The Return
The Belgian surrealist painter René Magritte first caught my attention some forty years ago when I saw one of his paintings, Time Transfixed, the apparently puzzling scene of a locomotive steaming out of a fireplace into an empty room.
Many of his paintings are equally puzzling at first glance, or at many more glances. A visit last winter to the Magritte Museum in Brussels helped me begin a new understanding of the puzzling painter.
In the case of Time Transfixed, which is at the Art Institute in Chicago, Magritte actually offers some clue: he “decided to paint the image of a locomotive . . . In order for its mystery to be evoked, another immediately familiar image without mystery, the image of a dining room fireplace, was joined.”
In nearly every Magritte painting, we need to look for the join between the very real world and the seemingly not possible one—and also to see what is not there, in this case the reflection of the right-hand candlestick.
Before he began expressing these disconnects in painting, he published a sketch page in the journal La révolution surréaliste, pointing out many conflicts between words and images, including “An object is not so attached to its name that one cannot find another that suits it better.” He illustrates that with a leaf labeled as a cannon, but it’s not so far from that to his most famous image, of which he made many versions… the pipe clearly labeled “This is not a pipe.”

Many of his paintings play with the relation between physical objects or actors and their representation: “Now, the visible contours of objects in reality touch each other as if they formed a mosaic.”

“Vague figures have a meaning as necessary, as perfect, as precise ones.”

“An object made supposes that there are others behind it.”

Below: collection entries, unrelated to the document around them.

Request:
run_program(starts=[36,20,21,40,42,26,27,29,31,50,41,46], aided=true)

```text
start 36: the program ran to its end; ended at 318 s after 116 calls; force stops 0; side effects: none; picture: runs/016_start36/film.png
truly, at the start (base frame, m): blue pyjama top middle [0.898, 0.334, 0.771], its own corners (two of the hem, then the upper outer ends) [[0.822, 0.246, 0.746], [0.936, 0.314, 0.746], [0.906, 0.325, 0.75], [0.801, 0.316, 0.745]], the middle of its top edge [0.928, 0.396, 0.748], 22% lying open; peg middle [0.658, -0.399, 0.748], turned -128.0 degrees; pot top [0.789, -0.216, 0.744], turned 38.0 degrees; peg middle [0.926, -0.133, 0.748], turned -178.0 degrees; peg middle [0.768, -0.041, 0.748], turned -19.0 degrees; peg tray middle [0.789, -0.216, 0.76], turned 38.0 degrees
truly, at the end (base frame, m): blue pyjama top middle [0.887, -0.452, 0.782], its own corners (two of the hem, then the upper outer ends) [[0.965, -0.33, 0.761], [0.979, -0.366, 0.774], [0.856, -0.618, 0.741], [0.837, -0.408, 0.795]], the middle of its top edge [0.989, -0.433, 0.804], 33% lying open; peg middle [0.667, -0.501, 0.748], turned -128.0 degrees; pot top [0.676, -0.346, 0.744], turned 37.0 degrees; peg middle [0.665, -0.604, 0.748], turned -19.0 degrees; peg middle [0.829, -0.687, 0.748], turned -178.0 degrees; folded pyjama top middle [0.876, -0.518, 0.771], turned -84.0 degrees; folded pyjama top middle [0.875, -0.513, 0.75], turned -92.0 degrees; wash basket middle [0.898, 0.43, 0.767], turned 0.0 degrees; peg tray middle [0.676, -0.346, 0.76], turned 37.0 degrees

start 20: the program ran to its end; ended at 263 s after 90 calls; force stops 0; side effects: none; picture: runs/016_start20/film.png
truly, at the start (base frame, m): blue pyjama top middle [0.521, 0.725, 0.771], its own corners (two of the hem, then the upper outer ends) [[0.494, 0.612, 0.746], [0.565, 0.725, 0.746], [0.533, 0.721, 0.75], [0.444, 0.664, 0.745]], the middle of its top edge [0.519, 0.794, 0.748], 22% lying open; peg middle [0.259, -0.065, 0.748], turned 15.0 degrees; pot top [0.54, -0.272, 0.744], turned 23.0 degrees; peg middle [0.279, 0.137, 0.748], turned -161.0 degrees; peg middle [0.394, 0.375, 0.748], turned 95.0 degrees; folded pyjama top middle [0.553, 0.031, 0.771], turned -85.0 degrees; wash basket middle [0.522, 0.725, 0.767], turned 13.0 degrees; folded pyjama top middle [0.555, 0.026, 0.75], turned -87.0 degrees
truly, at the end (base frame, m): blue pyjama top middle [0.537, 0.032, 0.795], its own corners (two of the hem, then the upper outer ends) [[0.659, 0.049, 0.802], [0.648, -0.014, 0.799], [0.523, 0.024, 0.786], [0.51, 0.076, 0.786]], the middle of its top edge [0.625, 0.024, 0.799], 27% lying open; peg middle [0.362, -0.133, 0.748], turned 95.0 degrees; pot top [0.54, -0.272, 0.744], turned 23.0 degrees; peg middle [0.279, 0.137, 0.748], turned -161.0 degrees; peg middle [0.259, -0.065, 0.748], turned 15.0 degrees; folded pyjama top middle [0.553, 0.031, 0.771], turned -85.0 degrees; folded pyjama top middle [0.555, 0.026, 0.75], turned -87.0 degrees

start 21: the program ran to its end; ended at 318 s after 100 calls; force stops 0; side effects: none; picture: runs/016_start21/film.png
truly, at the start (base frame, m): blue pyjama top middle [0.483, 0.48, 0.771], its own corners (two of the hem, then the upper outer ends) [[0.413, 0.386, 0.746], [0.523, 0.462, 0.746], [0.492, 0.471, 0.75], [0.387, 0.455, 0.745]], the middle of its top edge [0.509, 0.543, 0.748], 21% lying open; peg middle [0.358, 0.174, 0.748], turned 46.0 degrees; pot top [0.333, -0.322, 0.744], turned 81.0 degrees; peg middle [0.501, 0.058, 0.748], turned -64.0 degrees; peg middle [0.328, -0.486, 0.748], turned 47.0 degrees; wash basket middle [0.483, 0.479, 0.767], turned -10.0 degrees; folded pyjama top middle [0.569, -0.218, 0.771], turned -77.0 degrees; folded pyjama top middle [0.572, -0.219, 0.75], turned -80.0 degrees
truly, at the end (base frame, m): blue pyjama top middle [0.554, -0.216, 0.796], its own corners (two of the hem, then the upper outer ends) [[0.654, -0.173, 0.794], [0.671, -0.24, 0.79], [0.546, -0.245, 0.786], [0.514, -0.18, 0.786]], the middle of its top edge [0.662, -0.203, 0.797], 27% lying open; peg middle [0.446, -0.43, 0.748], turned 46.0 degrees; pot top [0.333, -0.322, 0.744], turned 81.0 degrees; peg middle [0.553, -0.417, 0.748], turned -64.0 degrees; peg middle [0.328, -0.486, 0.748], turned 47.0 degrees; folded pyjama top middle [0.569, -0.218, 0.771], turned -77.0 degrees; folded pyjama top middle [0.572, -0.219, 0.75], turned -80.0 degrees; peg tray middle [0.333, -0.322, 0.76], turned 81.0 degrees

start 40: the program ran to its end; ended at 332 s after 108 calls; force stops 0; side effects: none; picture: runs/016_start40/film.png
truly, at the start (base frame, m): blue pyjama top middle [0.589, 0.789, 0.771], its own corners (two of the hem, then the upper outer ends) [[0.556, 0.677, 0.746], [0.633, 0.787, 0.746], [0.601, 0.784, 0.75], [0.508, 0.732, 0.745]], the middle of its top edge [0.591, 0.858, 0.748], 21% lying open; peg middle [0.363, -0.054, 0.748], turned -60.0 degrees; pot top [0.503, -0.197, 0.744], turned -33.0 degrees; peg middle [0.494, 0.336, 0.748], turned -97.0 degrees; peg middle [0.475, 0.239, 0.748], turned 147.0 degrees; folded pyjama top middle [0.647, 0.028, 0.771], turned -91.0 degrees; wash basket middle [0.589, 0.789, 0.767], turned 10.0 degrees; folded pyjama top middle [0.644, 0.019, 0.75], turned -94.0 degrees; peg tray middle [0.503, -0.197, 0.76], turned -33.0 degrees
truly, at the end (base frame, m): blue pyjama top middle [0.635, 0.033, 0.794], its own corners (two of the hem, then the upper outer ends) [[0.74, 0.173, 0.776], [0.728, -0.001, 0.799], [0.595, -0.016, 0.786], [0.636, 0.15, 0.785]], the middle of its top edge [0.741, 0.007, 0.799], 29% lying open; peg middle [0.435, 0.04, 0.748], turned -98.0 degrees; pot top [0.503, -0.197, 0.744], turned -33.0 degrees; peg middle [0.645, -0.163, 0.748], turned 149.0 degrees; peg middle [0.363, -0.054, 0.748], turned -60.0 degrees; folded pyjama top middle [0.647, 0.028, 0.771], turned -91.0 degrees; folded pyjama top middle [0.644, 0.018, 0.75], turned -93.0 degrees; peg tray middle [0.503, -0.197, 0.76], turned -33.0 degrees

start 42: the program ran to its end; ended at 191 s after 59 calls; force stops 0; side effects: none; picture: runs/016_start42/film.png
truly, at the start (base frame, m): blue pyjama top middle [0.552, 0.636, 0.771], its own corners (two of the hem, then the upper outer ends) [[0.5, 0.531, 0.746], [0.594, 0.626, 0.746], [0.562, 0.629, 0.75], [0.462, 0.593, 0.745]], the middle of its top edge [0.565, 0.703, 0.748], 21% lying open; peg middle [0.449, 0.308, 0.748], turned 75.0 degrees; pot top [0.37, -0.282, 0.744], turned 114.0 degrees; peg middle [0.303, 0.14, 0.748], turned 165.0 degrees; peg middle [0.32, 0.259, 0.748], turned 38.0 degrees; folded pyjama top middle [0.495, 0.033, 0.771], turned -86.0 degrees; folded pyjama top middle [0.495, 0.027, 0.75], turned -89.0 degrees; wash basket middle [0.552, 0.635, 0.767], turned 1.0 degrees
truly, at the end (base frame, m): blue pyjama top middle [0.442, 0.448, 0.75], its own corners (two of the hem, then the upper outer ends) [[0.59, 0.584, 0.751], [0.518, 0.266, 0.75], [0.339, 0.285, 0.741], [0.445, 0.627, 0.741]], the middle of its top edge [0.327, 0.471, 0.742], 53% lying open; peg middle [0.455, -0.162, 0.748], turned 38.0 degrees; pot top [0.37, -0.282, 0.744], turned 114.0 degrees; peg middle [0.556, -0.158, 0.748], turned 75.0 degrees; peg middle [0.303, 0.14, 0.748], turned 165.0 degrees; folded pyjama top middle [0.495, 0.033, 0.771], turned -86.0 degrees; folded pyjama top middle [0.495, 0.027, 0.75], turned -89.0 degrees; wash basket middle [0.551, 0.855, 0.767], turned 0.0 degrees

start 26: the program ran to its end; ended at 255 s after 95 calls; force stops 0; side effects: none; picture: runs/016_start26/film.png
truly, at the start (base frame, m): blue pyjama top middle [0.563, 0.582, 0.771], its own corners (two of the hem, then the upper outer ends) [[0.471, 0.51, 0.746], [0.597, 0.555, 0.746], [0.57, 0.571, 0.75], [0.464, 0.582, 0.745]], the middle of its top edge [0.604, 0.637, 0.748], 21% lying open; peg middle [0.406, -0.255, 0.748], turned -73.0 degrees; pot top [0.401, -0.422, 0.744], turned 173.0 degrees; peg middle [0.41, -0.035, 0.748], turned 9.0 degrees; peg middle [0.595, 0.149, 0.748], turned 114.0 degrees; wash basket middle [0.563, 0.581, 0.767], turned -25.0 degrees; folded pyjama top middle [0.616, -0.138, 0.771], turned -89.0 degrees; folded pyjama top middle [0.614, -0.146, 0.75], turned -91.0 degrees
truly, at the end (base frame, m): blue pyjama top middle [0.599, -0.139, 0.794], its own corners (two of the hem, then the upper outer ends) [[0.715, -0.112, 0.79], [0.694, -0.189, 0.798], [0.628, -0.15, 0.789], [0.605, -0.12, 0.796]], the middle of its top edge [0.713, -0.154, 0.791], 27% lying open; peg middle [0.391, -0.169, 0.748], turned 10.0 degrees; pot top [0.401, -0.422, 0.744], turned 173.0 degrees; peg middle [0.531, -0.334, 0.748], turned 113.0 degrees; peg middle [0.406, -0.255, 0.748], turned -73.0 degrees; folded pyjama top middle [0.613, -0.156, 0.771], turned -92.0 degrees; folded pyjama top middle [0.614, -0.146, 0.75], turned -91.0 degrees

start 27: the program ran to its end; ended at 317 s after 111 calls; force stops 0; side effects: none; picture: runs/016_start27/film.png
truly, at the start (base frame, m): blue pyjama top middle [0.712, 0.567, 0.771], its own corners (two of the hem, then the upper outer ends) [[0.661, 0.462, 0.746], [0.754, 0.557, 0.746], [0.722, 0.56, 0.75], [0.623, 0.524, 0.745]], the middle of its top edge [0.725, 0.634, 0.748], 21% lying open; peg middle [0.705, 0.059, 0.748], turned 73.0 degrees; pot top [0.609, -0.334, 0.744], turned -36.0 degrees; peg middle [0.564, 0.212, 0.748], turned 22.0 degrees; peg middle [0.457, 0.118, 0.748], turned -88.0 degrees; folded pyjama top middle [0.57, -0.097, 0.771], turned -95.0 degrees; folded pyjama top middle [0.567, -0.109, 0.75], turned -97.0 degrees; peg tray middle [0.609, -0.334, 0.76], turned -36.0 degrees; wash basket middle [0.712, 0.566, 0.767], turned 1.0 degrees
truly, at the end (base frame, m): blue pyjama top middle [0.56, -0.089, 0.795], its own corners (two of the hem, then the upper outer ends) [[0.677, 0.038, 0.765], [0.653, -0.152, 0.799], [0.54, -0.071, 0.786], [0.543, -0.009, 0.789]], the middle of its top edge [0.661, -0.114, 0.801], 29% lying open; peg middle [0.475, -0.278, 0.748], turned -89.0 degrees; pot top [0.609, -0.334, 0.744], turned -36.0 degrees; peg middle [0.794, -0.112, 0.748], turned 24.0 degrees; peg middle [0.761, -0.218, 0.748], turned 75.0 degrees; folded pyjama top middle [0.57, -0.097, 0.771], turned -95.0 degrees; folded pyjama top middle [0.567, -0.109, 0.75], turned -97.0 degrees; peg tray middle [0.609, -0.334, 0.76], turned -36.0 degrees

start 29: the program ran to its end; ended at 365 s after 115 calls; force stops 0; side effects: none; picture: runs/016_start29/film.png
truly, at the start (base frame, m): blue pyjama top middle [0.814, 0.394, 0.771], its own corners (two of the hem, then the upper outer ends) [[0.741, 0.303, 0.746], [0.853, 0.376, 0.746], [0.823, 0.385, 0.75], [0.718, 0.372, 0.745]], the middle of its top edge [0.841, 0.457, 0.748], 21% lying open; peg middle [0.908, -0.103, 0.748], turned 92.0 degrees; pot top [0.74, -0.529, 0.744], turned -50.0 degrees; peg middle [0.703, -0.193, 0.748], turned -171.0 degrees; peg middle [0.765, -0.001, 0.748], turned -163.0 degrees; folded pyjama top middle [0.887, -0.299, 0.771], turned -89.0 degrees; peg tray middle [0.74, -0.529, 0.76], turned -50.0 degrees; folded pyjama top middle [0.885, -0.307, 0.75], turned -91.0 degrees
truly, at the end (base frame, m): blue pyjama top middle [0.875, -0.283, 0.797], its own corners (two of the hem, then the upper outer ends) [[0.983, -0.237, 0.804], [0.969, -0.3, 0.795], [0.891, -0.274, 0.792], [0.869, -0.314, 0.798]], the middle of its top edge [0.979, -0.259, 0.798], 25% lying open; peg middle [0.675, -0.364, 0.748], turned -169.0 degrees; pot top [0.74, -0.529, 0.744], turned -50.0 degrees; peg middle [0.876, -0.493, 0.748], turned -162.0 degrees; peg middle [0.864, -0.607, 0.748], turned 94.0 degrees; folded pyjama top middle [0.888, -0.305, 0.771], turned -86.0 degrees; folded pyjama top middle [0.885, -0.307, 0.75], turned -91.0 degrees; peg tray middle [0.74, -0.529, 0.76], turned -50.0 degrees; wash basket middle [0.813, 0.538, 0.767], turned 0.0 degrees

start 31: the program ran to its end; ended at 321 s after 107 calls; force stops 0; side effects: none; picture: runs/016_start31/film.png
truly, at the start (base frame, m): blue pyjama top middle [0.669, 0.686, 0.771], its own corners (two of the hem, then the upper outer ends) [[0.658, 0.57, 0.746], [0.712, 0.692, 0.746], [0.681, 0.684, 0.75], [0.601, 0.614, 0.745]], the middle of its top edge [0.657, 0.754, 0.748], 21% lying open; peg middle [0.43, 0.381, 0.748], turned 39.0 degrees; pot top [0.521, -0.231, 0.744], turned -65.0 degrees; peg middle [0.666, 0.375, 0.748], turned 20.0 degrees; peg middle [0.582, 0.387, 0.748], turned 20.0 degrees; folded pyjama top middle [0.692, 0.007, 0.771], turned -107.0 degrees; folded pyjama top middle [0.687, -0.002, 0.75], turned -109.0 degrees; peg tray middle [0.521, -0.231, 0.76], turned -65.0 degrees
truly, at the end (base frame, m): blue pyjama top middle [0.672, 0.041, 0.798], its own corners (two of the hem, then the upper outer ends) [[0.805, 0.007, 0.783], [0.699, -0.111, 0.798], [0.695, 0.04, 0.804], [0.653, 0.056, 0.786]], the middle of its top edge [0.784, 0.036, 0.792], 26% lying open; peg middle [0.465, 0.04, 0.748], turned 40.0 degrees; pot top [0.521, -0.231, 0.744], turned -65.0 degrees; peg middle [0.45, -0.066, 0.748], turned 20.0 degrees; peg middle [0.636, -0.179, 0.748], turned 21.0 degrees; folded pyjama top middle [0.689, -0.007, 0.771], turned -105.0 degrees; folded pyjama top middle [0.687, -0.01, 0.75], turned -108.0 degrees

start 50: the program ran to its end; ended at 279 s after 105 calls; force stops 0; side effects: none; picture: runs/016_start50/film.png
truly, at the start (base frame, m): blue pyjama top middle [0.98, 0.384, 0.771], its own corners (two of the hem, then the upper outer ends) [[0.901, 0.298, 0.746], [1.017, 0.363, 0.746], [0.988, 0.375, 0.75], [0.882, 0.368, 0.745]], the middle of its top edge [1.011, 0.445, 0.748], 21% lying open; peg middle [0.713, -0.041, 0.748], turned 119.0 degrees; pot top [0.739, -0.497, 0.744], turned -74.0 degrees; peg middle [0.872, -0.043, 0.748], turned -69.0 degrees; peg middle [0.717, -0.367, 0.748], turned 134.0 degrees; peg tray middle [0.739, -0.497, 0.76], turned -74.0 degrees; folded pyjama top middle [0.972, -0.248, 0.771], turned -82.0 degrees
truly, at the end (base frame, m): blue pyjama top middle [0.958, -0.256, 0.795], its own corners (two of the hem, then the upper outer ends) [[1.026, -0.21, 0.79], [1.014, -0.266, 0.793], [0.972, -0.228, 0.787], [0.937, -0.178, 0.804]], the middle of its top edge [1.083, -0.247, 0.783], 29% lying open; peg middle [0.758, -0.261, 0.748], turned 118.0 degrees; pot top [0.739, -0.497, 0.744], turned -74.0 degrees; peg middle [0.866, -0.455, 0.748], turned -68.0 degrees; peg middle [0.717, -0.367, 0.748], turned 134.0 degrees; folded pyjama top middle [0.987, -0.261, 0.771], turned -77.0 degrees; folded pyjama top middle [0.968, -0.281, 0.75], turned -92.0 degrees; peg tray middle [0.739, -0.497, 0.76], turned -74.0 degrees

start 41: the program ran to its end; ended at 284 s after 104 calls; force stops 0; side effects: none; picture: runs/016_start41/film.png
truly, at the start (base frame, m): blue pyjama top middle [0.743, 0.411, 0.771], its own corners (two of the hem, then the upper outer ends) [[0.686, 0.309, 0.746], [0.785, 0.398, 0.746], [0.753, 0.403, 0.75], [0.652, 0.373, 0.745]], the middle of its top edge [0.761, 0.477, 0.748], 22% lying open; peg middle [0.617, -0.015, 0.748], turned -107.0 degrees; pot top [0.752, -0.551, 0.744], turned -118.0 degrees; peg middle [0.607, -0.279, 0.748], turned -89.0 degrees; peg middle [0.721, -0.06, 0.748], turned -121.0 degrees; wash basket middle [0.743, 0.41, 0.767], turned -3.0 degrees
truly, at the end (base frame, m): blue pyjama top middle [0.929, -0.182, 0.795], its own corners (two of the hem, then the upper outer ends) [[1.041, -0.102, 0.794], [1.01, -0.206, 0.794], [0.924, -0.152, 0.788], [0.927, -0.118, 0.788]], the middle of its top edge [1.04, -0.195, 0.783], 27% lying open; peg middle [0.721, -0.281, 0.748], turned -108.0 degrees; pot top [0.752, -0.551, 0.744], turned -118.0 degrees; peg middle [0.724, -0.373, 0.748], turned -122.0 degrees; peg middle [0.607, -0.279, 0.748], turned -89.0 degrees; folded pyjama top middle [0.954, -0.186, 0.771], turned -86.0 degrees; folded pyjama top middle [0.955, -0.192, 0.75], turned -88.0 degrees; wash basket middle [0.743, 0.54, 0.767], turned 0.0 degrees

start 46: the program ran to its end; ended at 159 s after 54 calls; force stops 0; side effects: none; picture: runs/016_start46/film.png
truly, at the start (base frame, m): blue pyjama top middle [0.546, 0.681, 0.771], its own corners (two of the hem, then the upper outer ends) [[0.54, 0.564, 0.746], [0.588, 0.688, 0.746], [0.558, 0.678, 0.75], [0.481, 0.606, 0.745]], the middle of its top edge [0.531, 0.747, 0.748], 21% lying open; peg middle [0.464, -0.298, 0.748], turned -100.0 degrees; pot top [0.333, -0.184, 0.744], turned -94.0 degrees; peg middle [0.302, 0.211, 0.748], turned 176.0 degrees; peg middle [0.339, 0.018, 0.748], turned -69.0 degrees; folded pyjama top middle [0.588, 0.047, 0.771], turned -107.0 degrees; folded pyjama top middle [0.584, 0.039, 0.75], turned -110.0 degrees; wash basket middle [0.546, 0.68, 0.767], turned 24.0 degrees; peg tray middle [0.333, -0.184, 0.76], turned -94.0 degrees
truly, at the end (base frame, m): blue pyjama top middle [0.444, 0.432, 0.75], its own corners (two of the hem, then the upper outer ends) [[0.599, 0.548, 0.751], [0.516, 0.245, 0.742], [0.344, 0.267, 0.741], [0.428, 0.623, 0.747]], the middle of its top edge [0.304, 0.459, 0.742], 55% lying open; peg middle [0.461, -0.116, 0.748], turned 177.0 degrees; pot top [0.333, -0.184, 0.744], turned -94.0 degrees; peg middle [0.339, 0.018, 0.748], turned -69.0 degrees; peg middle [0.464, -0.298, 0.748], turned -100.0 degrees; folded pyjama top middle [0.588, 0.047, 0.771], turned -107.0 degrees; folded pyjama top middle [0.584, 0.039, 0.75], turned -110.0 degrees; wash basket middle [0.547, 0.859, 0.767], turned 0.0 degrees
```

By now, one of the slogans begins to make more sense, and less: “Everything tends to suggest that there is little relationship between an object and what it represents.” And yet, everything depicted has a meaning, so perhaps the question is about ‘what it represents.’ It might be fair to say that Magritte is not painting an imaginary world so much as he is persuading us that the world is not what we imagine it to be.

You’ll have noticed by now that Magritte employed a variety of styles while staying close to his intentions and ideas. There are crayon and chalk sketches, carefully-composed and precise oils and more. Over the years, his styles changed, though he often went back to themes or materials used before; near the end of his career he even entered what some have called his ‘stone age.’

One great advantage of a museum devoted to a single artist is the opportunity to see a wide variety of work and style, and to learn more about the artist himself. In Magritte’s case, the museum that bears his name is both administratively and physically part of the Royal Museums of Fine Arts, in a building where the first King of Belgium was crowned in 1831. The Magritte Museum opened in 2009. Much of the original collection was given by his widow, Georgette.

Magritte, like Hopper and others, began his career as an illustrator for advertising agencies.
Aside from the drawing of Georgette, the museum displays a few more portraits, including two caricatures of Erich von Stroheim, done for an event in 1955, the 30th anniversary of von Stroheim’s film of The Merry Widow, his only commercially successful film (note for you TCM viewers…)
A pair of double portraits, each with a ‘window on the world’ from within stone walls—although, in the portrait of Baron Joseph Van Der Elst and his wife, the wife is placed outside the wall. Van Elst was a Belgian diplomat, art collector and scholar.
A tragedy lies behind the portraits of Bazou and Pilette Spaak and their mother Suzanne, daughter of a prosperous banker, wife of a playwright and brother-in-law of Paul-Henri Spaak, later prime minister of Belgium and Secretary General of NATO. Her husband had bought Magritte paintings, and in 1936 he painted her and the children.
During World War II, Suzanne Spaak was an active member of the French Resistance, and part of the Red Orchestra espionage ring that infiltrated German intelligence agencies. She was executed by the Nazis days before the liberation of Paris.
A few more favorites from the museum’s collections…

In very bright color…

A bit more subdued…

And finally, one of the best-known scenes—The Empire of Lights, with its dark streetscape and brilliant sky. Magritte painted it 27 times from the 1940s to the 1960s. There are 17 oils and 10 gouaches, each with subtle differences, but all reminding us again: These are not images of an imaginary world; they are reminders that the world we see is not what we imagine it is.